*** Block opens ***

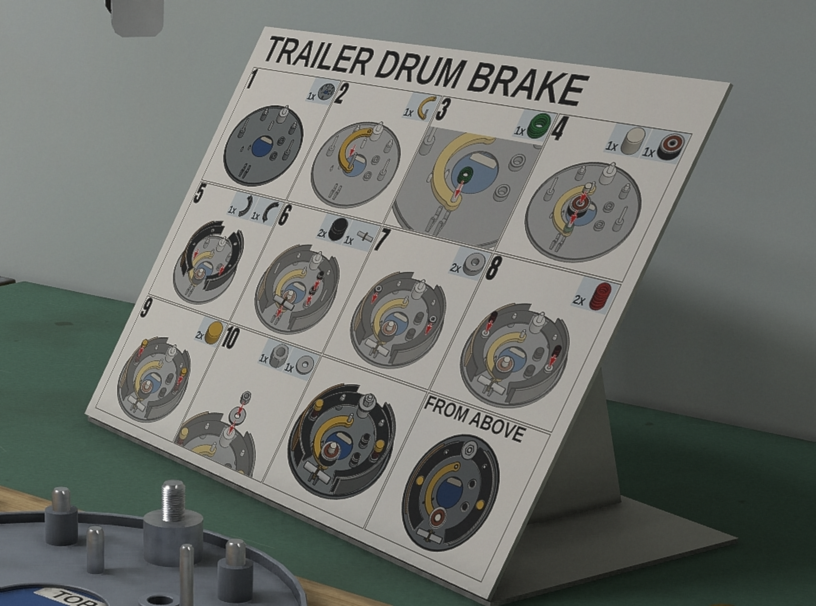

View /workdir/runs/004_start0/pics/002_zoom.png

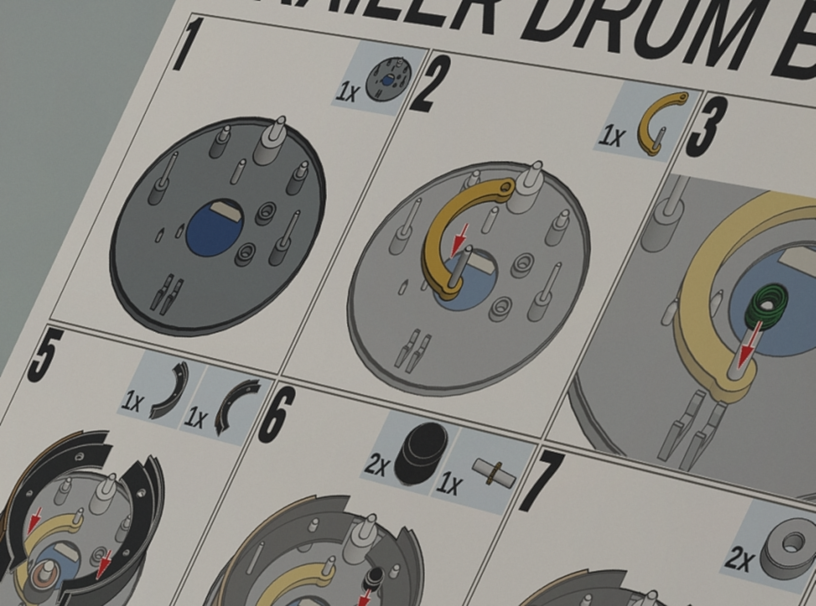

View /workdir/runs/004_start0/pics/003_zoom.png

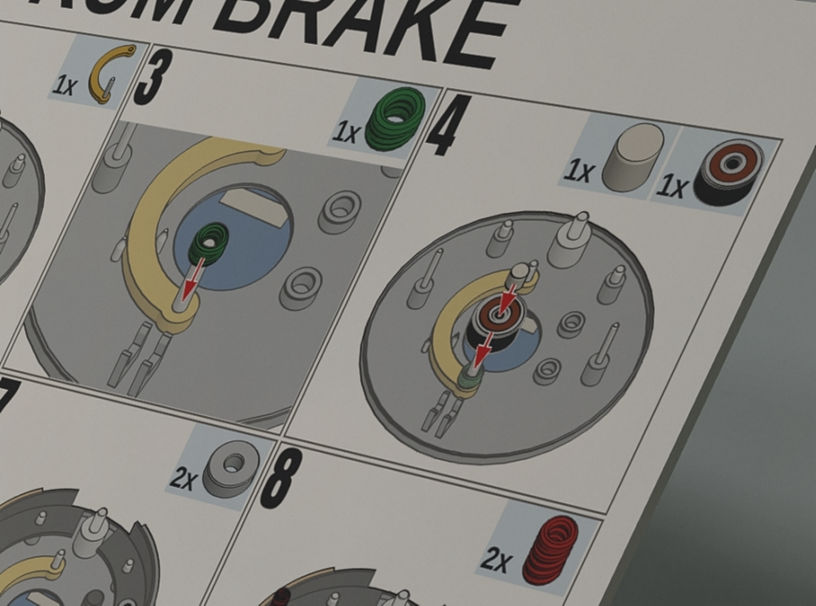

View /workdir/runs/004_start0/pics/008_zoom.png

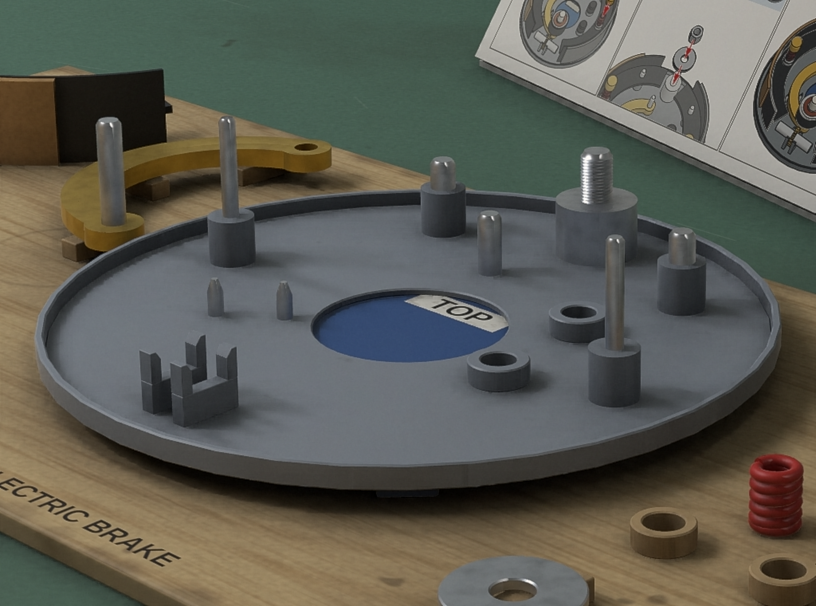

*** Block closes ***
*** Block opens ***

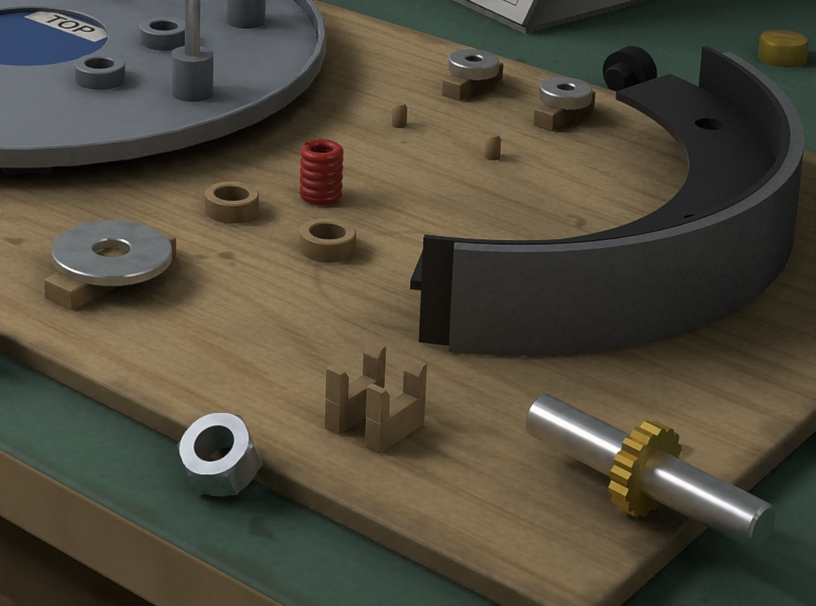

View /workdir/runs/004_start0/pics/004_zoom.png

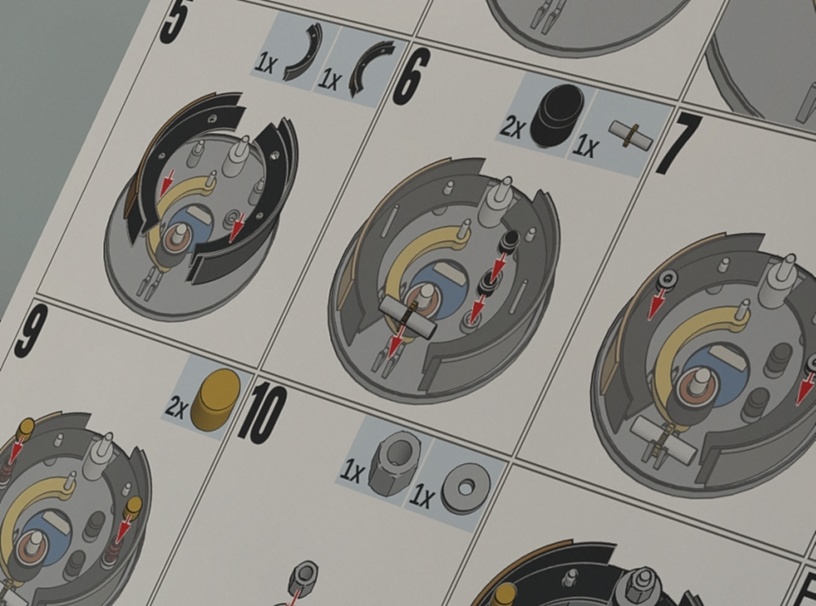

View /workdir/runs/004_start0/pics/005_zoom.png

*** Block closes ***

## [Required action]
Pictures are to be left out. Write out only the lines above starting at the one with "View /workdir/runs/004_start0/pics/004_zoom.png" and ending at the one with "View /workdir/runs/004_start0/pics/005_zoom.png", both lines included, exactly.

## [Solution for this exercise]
View /workdir/runs/004_start0/pics/004_zoom.png


View /workdir/runs/004_start0/pics/005_zoom.png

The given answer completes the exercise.